陈钧开着他的三轮送宋迎去搭车,这次他没问宋迎嫌不嫌弃用三轮载她,宋迎就当他载着她在兜风,就像几年前他承诺过的那样。
一路上,两人都没说话,任沉默在四周蔓延。
于陈钧而言,宋迎的出现是个美好的意外。
他的大姐和娟子姐是一起长大的玩伴,宋迎又是娟子姐的女儿,他就想,要是大姐还活着,要是她也结婚得早,说不定也会有一个和宋迎差不多大的孩子。
陈钧是家里最小的孩子,陈荟作为长姐向来顾着他,他呢,也喜欢跟在姐姐后面玩。就因为这个,他被很多长辈都开过玩笑,说他是跟屁虫。
而他爸妈却说,没事,现在陈芸顾着陈钧,以后陈钧顾陈芸的孩子,一样的理儿。
就这句话,他是真往心里记了。
如果没有后来的变故……
许是移情的关系吧,他一开始见宋迎,就莫名地觉得这丫头很喜人。
特别是当她不怎么情愿叫他“小钧叔叔”的时候,他的整颗心都软塌得不像话。
后来,橘子会说话了,也会软糯地叫他“舅舅”,他却不复当年的心境。
他不知道该怎么形容这种感觉,就好像心里一直存在的某个缺口,突然间被填满了一样。这算不算是对遗憾的另外一种补偿?陈钧也说不清楚,但最开始,他确实存过这种心理。
其实他也明白,宋迎是宋迎,哪怕有娟子姐的这层关系在,她和大姐、和他都没有什么必要的联系。
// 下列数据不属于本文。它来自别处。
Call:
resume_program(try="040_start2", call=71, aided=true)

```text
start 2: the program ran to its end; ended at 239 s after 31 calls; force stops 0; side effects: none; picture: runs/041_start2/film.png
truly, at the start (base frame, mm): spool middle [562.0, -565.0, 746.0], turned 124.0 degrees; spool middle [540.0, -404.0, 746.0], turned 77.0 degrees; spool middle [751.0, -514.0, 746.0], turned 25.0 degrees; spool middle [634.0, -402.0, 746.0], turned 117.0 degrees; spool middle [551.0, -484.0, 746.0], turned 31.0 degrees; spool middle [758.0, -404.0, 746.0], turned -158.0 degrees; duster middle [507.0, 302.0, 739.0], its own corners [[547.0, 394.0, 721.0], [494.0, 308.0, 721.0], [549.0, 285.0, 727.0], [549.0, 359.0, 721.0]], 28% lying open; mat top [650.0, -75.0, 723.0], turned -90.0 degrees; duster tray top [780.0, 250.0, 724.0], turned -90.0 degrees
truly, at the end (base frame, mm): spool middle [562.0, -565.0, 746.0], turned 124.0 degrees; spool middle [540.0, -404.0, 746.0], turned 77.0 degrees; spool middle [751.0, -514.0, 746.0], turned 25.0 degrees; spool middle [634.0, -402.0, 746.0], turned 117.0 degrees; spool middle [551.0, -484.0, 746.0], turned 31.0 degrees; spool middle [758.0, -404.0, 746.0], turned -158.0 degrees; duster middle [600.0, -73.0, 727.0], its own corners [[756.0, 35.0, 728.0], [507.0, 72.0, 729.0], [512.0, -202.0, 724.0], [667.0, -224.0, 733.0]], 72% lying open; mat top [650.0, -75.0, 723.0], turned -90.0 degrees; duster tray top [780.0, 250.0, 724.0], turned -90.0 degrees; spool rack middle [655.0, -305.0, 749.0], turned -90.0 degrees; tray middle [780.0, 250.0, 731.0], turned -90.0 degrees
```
但是,将宋迎从附加的亲情羁绊中摘离开来,陈钧对她的那声“小钧叔叔”仍然很受用。
尽管他家辈分大,远方亲戚家的孩子还有叫他“叔公”的,像王晓光一样叫他“叔叔”的更是大有人在。
可就宋迎好像是不一样的。
第一次见面她乖巧地叫他哥哥,他却鬼迷心窍地哄她叫叔叔。
后来正式认识,娟子姐要她叫人,她别扭着叫不出口。
再后来,她会趁着没人在,鬼马精灵地直呼他姓名。